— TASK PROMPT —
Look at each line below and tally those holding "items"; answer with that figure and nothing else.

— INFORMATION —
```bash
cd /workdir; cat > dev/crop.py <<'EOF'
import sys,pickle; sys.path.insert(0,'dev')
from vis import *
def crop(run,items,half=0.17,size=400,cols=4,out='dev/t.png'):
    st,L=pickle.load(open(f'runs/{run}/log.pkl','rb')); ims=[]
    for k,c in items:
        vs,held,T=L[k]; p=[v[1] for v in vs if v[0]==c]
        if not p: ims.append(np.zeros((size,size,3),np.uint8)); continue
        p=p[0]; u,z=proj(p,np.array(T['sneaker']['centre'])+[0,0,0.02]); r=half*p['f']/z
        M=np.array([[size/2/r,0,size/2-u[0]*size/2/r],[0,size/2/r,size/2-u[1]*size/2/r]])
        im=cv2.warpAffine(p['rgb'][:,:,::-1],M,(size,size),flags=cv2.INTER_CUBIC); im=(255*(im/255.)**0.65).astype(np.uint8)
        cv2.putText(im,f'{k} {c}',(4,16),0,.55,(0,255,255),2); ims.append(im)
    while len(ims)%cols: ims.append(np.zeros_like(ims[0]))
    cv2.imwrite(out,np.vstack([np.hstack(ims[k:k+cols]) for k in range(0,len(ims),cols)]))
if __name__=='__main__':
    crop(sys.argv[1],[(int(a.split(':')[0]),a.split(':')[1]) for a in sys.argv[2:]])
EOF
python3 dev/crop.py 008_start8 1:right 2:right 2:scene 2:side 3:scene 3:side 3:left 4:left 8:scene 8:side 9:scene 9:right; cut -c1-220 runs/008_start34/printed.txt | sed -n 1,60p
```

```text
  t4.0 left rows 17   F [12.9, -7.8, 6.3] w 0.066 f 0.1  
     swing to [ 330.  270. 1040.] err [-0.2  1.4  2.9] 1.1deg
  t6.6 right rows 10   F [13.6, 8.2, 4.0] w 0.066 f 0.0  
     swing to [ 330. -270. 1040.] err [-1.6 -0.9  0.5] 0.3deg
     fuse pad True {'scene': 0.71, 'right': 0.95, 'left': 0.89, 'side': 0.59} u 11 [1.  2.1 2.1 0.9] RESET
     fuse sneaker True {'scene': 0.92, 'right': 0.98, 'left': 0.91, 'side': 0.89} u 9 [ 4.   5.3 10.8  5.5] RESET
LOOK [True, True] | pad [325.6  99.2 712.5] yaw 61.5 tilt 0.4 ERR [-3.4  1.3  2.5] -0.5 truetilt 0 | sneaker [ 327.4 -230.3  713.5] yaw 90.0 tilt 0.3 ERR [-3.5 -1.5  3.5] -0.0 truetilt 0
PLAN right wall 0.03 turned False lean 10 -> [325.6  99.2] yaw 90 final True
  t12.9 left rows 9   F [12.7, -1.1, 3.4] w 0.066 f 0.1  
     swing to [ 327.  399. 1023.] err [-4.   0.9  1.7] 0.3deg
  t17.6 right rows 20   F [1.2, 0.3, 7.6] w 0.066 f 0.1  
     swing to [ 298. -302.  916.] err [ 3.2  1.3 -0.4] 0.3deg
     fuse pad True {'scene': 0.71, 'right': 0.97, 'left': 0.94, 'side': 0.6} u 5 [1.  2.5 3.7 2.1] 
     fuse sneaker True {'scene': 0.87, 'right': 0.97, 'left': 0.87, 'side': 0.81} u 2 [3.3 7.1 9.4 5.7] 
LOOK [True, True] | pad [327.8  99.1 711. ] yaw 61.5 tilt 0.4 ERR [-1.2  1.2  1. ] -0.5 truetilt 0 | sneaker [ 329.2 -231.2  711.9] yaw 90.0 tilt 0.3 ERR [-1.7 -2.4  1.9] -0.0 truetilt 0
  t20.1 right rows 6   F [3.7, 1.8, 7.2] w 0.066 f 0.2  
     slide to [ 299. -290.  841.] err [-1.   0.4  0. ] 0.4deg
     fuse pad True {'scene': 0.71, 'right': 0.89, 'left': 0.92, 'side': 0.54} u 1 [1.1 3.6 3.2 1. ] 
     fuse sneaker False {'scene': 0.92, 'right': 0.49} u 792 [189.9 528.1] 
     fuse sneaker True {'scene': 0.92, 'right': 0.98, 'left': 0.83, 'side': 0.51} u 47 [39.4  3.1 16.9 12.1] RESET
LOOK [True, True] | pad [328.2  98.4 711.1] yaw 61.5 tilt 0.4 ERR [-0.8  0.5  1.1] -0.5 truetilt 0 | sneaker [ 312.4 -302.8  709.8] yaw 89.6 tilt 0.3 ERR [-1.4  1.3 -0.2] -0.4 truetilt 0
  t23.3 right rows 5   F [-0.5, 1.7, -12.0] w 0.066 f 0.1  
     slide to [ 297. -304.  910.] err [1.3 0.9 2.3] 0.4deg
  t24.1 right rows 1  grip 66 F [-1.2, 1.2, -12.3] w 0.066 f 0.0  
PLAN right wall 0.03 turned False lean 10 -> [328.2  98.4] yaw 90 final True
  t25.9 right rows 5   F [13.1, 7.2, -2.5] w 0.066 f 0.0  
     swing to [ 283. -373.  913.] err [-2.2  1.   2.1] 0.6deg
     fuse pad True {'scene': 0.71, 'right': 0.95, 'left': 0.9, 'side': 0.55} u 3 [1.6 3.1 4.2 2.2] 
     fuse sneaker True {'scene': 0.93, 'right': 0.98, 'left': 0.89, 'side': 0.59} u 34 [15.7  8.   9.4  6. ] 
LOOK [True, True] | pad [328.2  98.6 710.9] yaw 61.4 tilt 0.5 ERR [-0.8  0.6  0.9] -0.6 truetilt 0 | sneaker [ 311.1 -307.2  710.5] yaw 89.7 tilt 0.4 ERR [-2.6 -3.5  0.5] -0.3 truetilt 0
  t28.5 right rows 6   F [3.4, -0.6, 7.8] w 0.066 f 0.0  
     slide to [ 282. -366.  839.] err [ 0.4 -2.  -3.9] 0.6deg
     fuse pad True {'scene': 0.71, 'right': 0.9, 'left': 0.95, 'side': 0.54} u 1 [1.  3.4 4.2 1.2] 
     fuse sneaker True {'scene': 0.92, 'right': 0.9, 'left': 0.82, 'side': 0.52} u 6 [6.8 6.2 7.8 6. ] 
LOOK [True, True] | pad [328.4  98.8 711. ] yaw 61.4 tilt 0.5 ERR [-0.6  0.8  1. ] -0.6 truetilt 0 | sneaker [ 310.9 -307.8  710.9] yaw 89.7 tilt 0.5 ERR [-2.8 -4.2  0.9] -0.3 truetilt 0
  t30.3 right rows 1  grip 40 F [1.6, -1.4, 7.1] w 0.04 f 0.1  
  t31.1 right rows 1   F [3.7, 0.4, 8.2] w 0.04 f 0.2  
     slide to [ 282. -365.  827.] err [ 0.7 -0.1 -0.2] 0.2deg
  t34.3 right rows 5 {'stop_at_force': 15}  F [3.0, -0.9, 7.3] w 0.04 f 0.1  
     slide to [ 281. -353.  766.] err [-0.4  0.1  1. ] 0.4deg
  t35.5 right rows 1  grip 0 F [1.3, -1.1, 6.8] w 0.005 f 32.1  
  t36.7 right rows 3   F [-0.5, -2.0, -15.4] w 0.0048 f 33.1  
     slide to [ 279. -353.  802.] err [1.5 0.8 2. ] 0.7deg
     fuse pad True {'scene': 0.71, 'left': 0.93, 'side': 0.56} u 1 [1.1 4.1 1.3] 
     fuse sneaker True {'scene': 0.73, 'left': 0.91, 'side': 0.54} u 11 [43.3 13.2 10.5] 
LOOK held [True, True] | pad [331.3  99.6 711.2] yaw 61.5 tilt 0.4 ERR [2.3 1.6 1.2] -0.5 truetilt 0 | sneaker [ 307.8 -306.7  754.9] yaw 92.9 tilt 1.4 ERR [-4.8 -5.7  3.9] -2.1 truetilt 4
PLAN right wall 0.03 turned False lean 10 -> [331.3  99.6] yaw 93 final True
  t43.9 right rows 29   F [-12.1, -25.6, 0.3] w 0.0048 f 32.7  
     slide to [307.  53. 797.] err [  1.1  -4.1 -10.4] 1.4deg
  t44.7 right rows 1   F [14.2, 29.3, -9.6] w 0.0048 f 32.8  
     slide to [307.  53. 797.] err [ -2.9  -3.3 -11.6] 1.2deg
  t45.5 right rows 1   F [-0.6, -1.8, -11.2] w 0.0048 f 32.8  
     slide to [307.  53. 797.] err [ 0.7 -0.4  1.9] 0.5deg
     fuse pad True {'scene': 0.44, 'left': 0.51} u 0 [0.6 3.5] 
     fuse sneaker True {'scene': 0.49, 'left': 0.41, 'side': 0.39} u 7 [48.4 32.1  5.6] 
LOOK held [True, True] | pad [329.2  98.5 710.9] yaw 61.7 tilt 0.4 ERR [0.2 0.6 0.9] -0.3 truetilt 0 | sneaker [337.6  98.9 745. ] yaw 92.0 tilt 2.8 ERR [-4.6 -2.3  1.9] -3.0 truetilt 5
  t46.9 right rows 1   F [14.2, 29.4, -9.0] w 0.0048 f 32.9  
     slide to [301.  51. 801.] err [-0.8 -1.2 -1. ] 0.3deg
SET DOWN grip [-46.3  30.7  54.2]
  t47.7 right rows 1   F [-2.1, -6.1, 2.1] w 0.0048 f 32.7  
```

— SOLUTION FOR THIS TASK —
2